Detailed Description

OBJECTIVES:

  • To assess the tolerability of high-dose melphalan and autologous stem cell transplantation in patients with immunoglobulin deposition disease or light-chain deposition disease.
  • To determine the hematologic response rate in patients treated with this regimen.
  • To determine the predictability of early free light-chain response for heme response in patients treated with this regimen.
  • To determine organ or clinical response in patients treated with this regimen.
  • To determine overall survival of these patients.

OUTLINE:

  • Stem cell mobilization: Patients undergo blood stem cell mobilization comprising filgrastim (G-CSF) subcutaneously once daily for 3 days (i.e., through the day before the last stem cell collection).
  • Stem cell collection: Patients undergo collection of G-CSF-mobilized blood stem cells until the target number of stem cells (at least 2 x 10^6 cluster of differentiation-34-positive cells) is reached.
  • Conditioning regimen: Patients receive high-dose melphalan IV on days -3 to -2.
  • Autologous stem cell transplantation: Patients undergo blood stem cell infusion on day 0.

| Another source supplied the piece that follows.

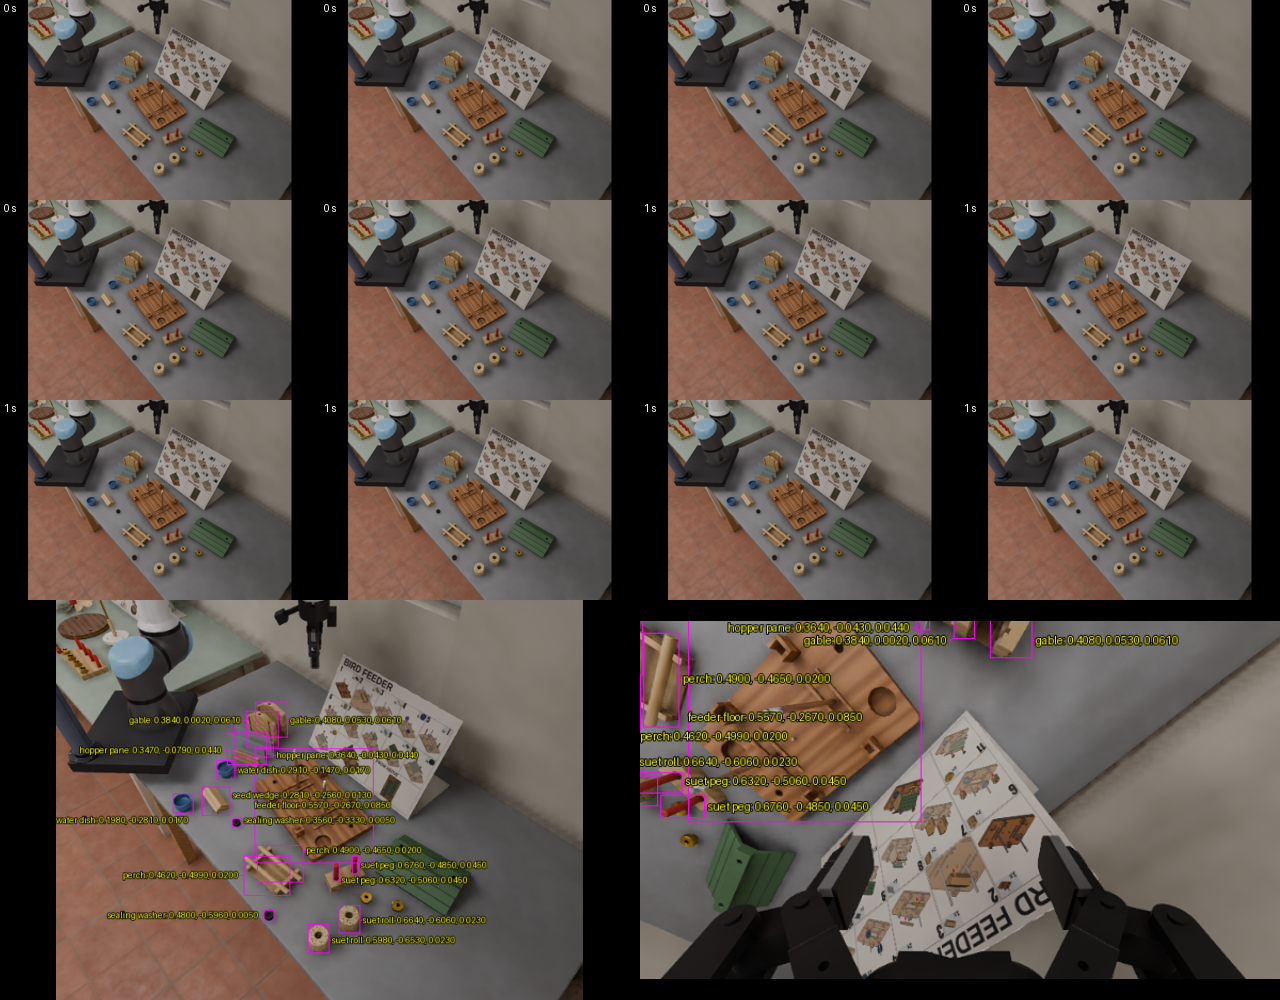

After completion of study therapy, patients are followed at 3, 6, and 12 months and then annually thereafter.

Study Type

Interventional

Enrollment (Actual)

5

Phase

  • Phase 2

Contacts and Locations

This section provides the contact details for those conducting the study, and information on where this study is being conducted.

Study Locations

  • United States
    • Massachusetts
      • Boston, Massachusetts, United States, 02118
        • Boston University Cancer Research Center

Participation Criteria

Researchers look for people who fit a certain description, called eligibility criteria. Some examples of these criteria are a person's general health condition or prior treatments.

Eligibility Criteria

Ages Eligible for Study

18 years to 120 years (ADULT, OLDER_ADULT)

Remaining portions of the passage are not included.